Lets see if we can look at the output of the EM algorithm graphically.

```{r}
inputPanel(
  
  sliderInput("mu0", label="Starting School level mean",
              min=-25,max=25,value=0,step=.25),
  sliderInput("tau0", label = "Starting School-level standard deviation:",
              min = 0.02, max = 100, value = 90, step = 0.02)
)

renderPlot({
  
  par0 <- c(mean=input$mu0,sd=input$tau0)
  emout <- EM(Schools,par0,Schools.EStep,Schools.MStep)
  NN <- sum(!is.na(emout$param.hist[,1]))
  Mmat <- do.call(rbind,sapply(emout$lv.hist,function(x) x$M))
  Mmat <- rbind(Mmat,NA)
  colnames(Mmat) <- rownames(Schools)
  layout(matrix(1:3,1,3),c(3,1,1))
  matplot(Mmat,NN:1,type="b",pch=colnames(Mmat),main="School Means",
          yaxt="n",xlab="Effect Size")
  plot(emout$param.hist[1:NN,"mean"],NN:1,main="Grand Mean Effect",type="b",
       yaxt="n",xlab="Effect Size")
  plot(emout$param.hist[1:NN,"sd"],NN:1,main="Standard deviation of effect sizes",type="b",
       yaxt="n",xlab="sd(Effect Size)")
 
})
```

## EM in practice.

In practice, we seldom need to implement the EM algorithm by hand.  Many of the easy cases are built into existing R functions, which often use the EM alogirthm to find maximum likelihood estimates under their hood.  However, understanding how it works can help diagnose problems with convergence.

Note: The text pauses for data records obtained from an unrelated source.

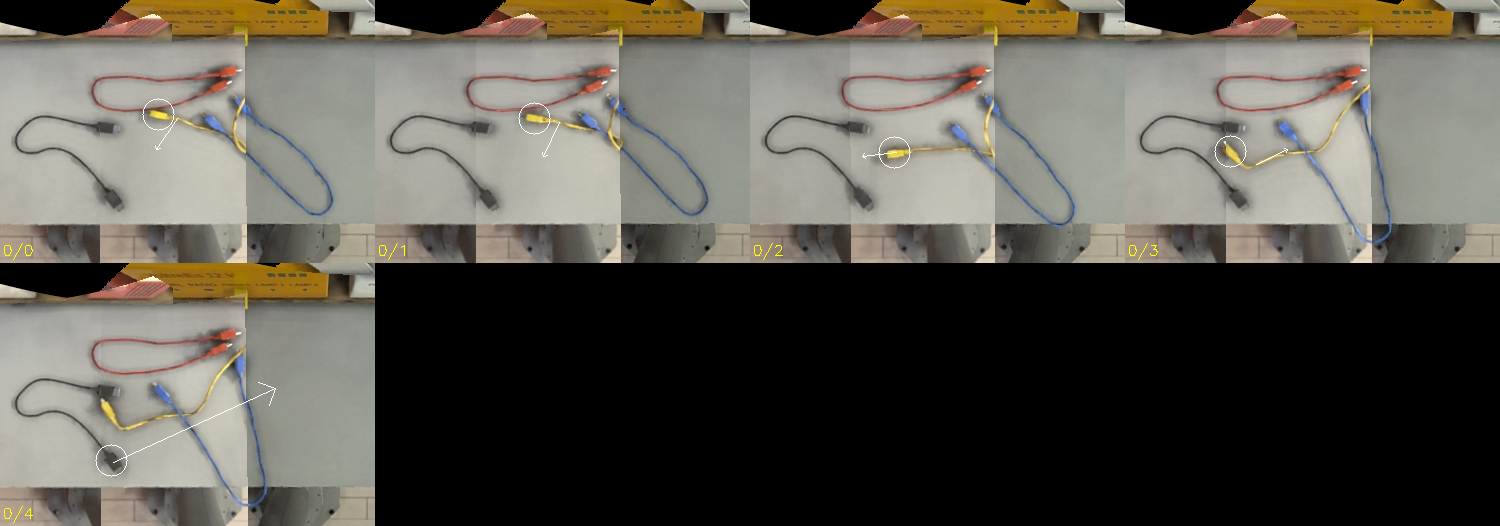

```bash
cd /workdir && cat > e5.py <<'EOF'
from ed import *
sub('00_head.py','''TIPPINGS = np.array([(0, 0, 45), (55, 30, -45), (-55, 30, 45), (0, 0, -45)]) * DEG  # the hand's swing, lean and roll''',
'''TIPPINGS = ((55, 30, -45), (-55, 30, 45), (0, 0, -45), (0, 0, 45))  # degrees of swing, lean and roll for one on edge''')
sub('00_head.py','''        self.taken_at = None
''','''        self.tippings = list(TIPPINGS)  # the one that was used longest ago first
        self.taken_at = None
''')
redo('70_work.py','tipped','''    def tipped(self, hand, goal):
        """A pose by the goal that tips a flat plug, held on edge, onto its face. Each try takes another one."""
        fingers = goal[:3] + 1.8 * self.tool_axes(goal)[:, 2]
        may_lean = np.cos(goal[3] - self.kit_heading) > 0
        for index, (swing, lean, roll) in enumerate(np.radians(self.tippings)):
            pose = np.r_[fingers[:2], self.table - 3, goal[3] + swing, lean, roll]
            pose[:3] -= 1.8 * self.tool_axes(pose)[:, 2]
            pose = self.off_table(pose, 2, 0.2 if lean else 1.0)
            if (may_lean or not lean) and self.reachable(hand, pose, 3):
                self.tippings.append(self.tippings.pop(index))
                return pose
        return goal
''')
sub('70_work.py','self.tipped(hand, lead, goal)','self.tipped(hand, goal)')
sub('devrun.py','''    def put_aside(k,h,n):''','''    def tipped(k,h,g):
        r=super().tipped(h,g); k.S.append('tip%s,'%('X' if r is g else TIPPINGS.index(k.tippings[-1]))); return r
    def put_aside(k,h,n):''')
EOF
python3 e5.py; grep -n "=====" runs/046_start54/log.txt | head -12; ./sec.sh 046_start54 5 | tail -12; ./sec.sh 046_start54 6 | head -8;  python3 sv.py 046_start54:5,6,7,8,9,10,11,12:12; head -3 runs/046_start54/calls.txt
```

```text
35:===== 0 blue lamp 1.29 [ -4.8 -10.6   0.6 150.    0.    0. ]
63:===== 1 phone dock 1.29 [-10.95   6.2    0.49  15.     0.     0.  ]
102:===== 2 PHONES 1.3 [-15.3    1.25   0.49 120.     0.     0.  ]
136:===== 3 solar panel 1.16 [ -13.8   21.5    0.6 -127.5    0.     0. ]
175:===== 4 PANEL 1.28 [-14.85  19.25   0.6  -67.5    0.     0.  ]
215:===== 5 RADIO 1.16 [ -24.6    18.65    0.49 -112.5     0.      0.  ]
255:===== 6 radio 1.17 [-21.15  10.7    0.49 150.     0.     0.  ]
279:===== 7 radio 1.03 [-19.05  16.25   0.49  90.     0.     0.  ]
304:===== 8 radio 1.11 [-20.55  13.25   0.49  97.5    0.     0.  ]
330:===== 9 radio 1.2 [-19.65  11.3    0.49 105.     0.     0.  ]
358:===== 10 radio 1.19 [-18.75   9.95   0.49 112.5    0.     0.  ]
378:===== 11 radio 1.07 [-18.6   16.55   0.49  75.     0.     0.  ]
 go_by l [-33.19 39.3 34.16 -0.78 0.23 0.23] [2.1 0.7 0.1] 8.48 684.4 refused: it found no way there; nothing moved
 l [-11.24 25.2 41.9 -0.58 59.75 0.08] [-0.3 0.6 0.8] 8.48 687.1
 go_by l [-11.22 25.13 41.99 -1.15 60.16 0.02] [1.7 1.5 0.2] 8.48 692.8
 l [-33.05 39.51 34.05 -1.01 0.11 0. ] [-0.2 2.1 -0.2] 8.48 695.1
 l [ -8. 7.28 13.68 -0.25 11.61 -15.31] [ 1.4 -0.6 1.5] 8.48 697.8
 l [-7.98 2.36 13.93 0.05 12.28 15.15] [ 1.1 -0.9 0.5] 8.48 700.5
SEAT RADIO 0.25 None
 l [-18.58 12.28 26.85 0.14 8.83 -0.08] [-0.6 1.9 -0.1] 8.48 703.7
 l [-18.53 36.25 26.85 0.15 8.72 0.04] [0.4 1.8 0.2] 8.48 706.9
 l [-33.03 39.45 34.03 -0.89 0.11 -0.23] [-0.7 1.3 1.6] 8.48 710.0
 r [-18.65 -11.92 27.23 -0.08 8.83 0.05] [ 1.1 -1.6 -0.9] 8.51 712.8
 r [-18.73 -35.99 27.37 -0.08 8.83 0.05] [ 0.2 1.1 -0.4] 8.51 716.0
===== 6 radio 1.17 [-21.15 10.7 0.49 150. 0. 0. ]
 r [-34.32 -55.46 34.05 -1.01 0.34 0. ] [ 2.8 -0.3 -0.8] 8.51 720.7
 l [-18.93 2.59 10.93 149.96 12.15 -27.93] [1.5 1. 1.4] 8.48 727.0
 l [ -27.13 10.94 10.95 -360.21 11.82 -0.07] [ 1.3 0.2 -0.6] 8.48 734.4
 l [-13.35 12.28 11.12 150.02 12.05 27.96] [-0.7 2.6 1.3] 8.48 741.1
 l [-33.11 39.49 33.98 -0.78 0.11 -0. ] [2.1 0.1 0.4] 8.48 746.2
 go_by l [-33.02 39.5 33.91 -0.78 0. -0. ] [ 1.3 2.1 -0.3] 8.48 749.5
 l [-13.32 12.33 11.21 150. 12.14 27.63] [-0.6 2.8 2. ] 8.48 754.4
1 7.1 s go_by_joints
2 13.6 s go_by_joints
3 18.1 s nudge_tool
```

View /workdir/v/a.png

Another place that it is frequently seen is in the Marginal Maximum Likelihood (MML) algorithm used in Psychometrics.  Here the person ability latent variable is like the unknown school means.  The MML algorithm alternates between finding the parameters of the ability distribution (in some variants, just the mean and variance of the ability) and the values for the item parameters which maximize the likelihood.

### References

[^1]: Rubin, D. B. (1981).  Estimation in Parallel randomized experiments.  _Journal of Educational Statistics_, __6__, 377-401.

[^2]: Gelman, A., Carlin, J. B., Stern, H. S., Dunson, D. B., Vehtari, A. and Rubin, D. B. (2014).  _Bayesian Data Analysis:  Third Edition_.  CRC Press.  (ISBN:  978-1-4398-4095-5)

[^3]: Gelman, A. and Hill, J. (2007).  _Data Analysis Using Regression and Hierarchical/Multilevel Models._ Cambridge University Press.

[^4]: Dempster, A. P. Laird, N. M. and Rubin, D. B. (1977).  Maximum likelihood from incomplete data via the EM algorithm (with discussion).  _Journal of the Royal Statistical Society,_ __39__, 1--38.